Closed Toub closed 9 years ago

Toub commented 9 years ago

Hi,

I loved to play with this awesome project for the last months and use it as default for my angular/node projects. However, as the project is maintained by only a few volunteers, it looks to be almost dead or at least very sleepy now. @DaftMonk (and others), do you have any serious plan to re-launch the project, or as I suppose, are you busy with something else?

Mean.js (https://github.com/meanjs/generator-meanjs) maintained by a single guy looks to suffer the sames difficulties, while Mean.io (https://github.com/linnovate/mean), maintained by Linnovate company, looks more active on github.

I guess that to maintain such a project, it need to be maintained by a real company. What are the alternatives?

Should we move to bigger projects such as Sails (https://github.com/balderdashy/sails) or Loopback (http://loopback.io) maintained by Strongloop?

NielsGregers commented 9 years ago

Hi Toub, @DaftMonk and other volunteers.

I am also loving this project, but I share Toub's concern

ericmdantas commented 9 years ago

+1

hiroqn commented 9 years ago

+1

This generator has many configurations like css or less or stylus etc (of course , its good thing) It makes this project difficult to maintain, I think

Climax777 commented 9 years ago

I use this generator as a decent start for many production servers. I think it is a great lightweight start. The packages are a bit dated though.

On Wed, 28 Jan 2015, 12:53 hiroqn notifications@github.com wrote:

+1

This generator has many configurations like css or less or stylus etc (of course , its good thing) It makes this project difficult to maintain, I think

— Reply to this email directly or view it on GitHub https://github.com/DaftMonk/generator-angular-fullstack/issues/801#issuecomment-71815059 .

kosz commented 9 years ago

you guys could all contribute :)

ericmdantas commented 9 years ago

@kosz, yup, but it'd awesome to hear from its main commiters where this is going.

dancancro commented 9 years ago

Hi @Toub, effort is underway, albeit a little slowly, to unify the projects. Here is a collection of the alternatives that I know about. If you know any of them well and want to help improve its accuracy, I would welcome a hand maintaining it.

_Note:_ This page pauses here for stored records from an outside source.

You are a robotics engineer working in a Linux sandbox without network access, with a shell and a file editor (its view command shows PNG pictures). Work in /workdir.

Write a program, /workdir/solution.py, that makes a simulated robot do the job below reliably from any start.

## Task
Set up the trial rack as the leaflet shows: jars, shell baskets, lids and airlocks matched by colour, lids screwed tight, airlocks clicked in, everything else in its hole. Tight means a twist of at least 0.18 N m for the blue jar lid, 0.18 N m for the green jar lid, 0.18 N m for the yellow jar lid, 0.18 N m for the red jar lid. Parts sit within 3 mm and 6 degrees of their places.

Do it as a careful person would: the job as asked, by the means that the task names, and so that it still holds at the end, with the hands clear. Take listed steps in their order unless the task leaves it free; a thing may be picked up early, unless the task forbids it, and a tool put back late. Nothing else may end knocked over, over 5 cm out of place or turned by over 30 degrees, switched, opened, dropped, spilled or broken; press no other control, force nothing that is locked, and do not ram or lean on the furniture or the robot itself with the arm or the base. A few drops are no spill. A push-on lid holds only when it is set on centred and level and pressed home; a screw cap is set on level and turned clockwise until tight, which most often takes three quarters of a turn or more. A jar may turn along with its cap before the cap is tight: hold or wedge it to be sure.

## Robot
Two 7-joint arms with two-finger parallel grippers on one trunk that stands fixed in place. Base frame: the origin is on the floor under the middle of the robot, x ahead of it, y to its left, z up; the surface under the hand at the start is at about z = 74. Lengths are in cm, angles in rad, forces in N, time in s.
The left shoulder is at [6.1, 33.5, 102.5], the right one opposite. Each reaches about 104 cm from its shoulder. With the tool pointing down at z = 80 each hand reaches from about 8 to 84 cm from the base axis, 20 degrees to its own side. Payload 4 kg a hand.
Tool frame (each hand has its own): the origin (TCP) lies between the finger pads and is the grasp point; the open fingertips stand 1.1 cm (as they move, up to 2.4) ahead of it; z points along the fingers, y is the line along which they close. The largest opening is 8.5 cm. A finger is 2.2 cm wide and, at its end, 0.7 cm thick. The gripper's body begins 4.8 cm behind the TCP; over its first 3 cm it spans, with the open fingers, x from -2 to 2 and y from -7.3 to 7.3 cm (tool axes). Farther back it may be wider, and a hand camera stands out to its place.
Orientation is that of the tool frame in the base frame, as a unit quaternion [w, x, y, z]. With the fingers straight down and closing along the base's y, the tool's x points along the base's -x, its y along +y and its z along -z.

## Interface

dotch commented 9 years ago

the main thing I like in this generator is, that ist relies on complete client side rendering and JWT as authentication method.

problems I see are: it has too many configuration options, which makes contributing and maintaining hard. many packages are outdated, which is a really bad thing for starting new projects. the release cycle is rather slow. it is not clearly stated what differentiates this generator from the other solutions.

kosz commented 9 years ago

it would be interesting to know why development has slowed down with this generator ...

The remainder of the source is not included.